Good shout - happy to give that a whirl when deadlines permit, and see if it helps partition the issue a bit / becomes a useable workaround for this case.
I tried everything I could find here and nothing worked, but shortly after searching through my settings I noticed that my "Default Profile" was set to 720p 30fps, after changing it to "HD 1080p 60fps" and exporting the file again the audio was in sync.
Go: Edit - Preferences - select "Preview" tab - change "Default Profile"
You will need to restart OpenShot
P.S.: and now the bad news, you will probably need (I think) to redo the whole project with these new settings
i guess the basic premise here is that with a good video editor, we should be able to change the resolution and fps, file type, etc etc, and have a video of our choosing, in audio sync.
Most helpful comment
Having experienced this exact issue (see eg https://twitter.com/conniptions/status/1006740645363572738) it seems to me that - while the workarounds suggested here (especially the ffmpeg one) are useful and helpful - this remains an OpenShot UI issue and should be reopened.
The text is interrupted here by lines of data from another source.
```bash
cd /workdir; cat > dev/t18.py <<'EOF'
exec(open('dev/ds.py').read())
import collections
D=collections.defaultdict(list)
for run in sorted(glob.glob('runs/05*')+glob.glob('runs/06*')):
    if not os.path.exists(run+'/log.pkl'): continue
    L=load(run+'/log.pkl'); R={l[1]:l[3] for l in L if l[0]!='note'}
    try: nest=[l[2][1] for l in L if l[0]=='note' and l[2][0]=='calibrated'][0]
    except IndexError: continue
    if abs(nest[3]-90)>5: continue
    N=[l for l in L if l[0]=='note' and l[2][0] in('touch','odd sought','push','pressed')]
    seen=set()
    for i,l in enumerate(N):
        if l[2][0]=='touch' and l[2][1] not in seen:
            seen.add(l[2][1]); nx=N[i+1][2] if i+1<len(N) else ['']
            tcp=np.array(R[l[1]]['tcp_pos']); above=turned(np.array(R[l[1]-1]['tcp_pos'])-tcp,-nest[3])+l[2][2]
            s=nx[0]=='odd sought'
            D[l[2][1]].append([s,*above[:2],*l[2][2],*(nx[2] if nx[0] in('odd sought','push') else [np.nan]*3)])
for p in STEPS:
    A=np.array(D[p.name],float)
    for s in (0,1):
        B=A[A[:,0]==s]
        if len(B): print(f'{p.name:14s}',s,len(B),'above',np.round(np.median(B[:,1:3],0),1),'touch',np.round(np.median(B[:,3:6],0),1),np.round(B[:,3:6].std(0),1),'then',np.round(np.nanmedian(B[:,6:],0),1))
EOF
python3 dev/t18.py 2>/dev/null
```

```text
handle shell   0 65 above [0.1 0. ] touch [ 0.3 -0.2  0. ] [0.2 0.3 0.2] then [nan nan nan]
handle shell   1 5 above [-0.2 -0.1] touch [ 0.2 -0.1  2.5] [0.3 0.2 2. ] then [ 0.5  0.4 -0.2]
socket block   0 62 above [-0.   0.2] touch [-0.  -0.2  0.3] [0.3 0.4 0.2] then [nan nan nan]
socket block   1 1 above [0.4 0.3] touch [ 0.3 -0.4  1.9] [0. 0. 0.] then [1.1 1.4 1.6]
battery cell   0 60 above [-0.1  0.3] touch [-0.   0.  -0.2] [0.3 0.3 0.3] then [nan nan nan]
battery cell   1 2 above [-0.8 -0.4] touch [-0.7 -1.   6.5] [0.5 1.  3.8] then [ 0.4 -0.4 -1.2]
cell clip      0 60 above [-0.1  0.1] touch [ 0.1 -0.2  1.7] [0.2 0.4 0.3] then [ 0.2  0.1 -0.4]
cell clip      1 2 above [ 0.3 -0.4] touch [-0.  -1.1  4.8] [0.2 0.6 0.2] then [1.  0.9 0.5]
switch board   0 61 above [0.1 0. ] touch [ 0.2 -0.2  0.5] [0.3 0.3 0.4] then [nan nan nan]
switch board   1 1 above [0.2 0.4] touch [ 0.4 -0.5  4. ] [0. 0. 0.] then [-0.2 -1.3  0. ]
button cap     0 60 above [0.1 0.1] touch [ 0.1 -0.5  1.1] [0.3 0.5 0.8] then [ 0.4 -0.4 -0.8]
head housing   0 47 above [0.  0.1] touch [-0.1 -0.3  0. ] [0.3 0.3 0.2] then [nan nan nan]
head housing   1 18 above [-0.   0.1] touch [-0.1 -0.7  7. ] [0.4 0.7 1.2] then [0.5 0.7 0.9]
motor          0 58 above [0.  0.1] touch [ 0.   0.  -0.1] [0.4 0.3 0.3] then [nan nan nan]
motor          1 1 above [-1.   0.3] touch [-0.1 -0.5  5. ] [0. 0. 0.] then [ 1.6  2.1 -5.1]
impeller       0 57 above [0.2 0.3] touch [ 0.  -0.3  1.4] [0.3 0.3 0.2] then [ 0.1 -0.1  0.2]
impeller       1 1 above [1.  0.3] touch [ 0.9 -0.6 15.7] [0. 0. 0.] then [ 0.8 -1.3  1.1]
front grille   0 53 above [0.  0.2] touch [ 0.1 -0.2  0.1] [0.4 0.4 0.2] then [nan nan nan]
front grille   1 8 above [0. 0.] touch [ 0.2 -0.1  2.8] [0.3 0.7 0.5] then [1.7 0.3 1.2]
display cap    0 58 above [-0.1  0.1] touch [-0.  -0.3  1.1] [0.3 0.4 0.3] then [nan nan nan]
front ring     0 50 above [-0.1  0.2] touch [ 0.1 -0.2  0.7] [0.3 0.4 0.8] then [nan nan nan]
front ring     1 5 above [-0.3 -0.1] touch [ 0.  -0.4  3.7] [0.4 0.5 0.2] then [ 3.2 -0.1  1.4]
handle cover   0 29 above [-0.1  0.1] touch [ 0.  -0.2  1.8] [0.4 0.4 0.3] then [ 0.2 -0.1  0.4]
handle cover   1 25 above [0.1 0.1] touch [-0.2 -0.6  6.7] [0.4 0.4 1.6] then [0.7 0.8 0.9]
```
The problem is: users can too easily import a long video that they laboriously edit down (this is surely a common use case) and find audio constantly desyncs without it being in any way obvious why.
The solutions is: do not enforce default fps (and possibly other) settings if the first imported video source has different fps / other settings. That seems to me what is leading to the audio desync bug coming out. Instead, set default settings to the first imported video source, perhaps with a dialog box saying 'OpenShot is now setting edit settings to match imported source. Accept or - ONLY if you know what you are doing - Decline'.
To be more clear: if you shot in 30fps it should not be possible to edit in 24fps without explicitly saying to OpenShot 'Yes, I intend to do this for reasons which I have and I don't care about any audio desync issues which may arise.'
Instead, if I shot in 30fps - and OpenShot will know this, because the first file - and perhaps only file - I import will be 30fps - the edit settings should be changed to match the first video upload, possibly with some kind of dialogue warning (perhaps mythical) Advanced Users who wish, for some reason, to trigger the audio desync bug.